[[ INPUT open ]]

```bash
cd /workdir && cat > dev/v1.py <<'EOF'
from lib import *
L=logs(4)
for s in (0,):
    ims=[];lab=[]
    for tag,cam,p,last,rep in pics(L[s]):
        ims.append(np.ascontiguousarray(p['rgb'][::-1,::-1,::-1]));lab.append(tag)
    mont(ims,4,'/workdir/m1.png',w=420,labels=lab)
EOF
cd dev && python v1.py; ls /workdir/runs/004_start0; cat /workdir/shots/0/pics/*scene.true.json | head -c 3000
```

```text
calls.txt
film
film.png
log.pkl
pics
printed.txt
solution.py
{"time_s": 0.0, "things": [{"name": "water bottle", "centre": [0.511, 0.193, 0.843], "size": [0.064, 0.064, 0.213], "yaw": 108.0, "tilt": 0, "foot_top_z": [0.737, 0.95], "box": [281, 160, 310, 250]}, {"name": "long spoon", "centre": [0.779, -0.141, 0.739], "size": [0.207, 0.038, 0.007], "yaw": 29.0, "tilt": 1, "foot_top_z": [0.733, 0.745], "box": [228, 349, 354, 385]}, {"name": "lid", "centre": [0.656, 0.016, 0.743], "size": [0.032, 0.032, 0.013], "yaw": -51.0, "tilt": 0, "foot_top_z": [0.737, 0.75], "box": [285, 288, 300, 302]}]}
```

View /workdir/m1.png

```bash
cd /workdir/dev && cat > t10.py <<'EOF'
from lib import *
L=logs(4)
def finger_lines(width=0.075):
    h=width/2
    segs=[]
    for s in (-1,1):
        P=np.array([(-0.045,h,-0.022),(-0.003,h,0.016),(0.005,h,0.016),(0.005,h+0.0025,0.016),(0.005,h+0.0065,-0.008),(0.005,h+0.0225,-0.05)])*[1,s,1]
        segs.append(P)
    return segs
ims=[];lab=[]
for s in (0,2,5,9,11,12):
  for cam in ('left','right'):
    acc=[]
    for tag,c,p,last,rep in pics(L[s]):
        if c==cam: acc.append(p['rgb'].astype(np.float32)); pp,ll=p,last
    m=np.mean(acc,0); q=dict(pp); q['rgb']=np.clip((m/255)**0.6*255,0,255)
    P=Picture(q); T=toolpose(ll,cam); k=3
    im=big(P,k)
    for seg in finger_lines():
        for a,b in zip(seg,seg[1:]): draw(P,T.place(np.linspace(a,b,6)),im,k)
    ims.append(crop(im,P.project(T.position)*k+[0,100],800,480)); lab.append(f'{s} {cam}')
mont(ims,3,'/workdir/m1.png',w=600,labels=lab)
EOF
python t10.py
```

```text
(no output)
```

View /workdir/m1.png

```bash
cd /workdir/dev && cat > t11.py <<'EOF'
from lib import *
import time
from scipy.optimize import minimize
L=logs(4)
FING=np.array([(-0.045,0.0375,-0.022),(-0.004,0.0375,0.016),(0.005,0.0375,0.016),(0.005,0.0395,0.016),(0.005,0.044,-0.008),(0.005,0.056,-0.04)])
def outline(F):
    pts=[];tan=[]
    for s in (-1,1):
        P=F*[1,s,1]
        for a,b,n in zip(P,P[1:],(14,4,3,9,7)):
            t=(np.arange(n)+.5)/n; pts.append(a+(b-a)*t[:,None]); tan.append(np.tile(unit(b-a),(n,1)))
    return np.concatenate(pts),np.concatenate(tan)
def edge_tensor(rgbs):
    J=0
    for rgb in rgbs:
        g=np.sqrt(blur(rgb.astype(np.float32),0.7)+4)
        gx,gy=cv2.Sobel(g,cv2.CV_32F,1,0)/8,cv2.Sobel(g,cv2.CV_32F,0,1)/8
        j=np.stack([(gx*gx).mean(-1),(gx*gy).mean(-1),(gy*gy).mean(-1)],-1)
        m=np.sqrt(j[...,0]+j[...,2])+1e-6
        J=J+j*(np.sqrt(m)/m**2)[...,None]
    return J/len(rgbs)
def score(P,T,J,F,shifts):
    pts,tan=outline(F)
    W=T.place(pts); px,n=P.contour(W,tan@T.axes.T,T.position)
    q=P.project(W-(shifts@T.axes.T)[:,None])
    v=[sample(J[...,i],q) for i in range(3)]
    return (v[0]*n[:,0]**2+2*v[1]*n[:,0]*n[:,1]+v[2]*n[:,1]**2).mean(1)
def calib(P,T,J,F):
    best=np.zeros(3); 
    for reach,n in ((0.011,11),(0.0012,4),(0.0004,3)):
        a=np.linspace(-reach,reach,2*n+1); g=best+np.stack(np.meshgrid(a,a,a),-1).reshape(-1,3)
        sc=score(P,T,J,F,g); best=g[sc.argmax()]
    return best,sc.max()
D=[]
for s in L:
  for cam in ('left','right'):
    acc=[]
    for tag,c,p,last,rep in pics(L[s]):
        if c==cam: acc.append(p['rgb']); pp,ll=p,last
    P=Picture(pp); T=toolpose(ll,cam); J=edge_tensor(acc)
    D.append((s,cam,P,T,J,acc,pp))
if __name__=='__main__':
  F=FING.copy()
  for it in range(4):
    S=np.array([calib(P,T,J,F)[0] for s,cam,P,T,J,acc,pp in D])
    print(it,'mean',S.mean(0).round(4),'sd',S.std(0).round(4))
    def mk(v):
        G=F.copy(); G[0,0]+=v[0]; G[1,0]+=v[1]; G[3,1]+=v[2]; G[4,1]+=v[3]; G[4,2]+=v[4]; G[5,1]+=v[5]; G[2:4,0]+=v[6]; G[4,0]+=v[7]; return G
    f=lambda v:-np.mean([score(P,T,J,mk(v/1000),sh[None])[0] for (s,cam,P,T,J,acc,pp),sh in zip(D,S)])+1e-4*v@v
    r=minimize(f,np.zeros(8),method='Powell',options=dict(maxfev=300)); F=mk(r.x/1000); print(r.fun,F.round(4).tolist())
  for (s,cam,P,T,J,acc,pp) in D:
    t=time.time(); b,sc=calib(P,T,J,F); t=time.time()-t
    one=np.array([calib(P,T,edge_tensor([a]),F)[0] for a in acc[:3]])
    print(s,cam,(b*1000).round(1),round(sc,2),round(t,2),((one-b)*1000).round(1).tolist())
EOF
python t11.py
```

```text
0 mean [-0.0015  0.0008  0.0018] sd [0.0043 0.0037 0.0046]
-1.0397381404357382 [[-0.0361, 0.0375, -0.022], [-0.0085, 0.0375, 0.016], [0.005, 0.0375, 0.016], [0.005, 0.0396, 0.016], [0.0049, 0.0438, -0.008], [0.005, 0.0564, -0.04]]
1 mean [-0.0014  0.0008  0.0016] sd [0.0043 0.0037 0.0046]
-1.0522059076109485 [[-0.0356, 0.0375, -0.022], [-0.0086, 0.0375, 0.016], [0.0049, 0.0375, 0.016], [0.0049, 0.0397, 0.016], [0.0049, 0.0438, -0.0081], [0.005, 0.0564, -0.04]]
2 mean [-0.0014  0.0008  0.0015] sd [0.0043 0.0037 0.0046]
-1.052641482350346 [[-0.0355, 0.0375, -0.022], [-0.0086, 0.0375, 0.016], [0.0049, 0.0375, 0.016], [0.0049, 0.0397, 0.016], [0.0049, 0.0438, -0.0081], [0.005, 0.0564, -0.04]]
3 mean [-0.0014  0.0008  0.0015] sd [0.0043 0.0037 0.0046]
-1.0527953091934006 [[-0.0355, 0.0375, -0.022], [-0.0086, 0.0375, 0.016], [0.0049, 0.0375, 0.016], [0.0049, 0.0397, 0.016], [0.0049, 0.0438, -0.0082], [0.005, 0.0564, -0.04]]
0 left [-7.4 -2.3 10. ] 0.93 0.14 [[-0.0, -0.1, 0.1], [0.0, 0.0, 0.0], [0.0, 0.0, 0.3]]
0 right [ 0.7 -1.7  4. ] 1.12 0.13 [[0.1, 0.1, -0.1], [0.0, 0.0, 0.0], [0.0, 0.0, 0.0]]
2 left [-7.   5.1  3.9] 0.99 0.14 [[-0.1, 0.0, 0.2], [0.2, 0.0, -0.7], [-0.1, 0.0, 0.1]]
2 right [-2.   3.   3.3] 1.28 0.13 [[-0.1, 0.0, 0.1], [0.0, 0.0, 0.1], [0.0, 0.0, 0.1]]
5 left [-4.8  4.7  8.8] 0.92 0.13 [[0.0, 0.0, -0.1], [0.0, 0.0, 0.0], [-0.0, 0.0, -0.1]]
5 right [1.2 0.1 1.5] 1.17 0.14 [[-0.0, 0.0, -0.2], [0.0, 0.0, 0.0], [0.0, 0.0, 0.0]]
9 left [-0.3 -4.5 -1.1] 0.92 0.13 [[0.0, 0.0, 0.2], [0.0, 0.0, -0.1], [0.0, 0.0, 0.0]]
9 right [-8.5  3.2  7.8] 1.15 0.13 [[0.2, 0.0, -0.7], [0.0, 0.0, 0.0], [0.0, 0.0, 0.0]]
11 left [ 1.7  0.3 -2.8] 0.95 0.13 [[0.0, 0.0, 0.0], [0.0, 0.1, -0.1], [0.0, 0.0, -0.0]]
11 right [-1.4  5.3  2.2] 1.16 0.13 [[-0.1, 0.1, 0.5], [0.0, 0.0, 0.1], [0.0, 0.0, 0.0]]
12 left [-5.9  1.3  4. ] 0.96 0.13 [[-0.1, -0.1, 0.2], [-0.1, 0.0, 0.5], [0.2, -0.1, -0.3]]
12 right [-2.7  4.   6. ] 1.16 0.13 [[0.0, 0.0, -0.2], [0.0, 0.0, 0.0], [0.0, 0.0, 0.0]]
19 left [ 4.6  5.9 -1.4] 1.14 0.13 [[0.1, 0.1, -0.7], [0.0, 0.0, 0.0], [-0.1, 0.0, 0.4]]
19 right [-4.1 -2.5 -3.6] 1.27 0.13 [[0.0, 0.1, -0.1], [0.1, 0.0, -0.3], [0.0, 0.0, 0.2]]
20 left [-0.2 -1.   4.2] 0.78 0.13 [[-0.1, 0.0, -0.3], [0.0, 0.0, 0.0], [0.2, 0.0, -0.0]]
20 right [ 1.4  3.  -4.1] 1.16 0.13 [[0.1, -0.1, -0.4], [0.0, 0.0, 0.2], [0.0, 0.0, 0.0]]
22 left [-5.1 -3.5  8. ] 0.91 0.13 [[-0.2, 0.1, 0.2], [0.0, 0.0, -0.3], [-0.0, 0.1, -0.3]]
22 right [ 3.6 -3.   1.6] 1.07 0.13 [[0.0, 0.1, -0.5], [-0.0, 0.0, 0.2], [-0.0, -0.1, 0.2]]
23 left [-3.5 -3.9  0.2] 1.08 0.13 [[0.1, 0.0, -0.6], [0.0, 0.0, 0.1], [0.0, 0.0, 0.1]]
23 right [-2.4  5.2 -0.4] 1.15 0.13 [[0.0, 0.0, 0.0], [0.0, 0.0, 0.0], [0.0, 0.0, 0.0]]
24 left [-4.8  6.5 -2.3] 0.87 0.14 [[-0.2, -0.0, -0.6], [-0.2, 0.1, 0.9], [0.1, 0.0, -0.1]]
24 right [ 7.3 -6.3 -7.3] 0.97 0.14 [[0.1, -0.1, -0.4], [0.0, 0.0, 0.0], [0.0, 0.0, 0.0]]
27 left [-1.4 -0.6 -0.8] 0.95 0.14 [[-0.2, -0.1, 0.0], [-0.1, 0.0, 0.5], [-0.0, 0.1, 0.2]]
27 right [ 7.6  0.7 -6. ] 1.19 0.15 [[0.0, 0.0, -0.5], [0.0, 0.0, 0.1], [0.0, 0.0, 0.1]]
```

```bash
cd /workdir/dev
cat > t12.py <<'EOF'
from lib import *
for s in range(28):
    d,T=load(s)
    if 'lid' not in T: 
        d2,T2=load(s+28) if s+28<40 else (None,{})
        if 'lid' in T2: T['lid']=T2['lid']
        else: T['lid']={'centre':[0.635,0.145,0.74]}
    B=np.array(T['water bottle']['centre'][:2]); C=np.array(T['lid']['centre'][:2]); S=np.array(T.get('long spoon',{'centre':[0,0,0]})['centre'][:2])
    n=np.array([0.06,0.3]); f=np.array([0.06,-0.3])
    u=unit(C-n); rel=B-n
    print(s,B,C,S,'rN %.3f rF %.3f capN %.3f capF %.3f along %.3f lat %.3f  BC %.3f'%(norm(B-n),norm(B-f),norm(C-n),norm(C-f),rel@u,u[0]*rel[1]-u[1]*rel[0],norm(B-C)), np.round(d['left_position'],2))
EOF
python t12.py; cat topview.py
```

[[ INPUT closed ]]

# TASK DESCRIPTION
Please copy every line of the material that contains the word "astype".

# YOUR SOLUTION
        if c==cam: acc.append(p['rgb'].astype(np.float32)); pp,ll=p,last
        g=np.sqrt(blur(rgb.astype(np.float32),0.7)+4)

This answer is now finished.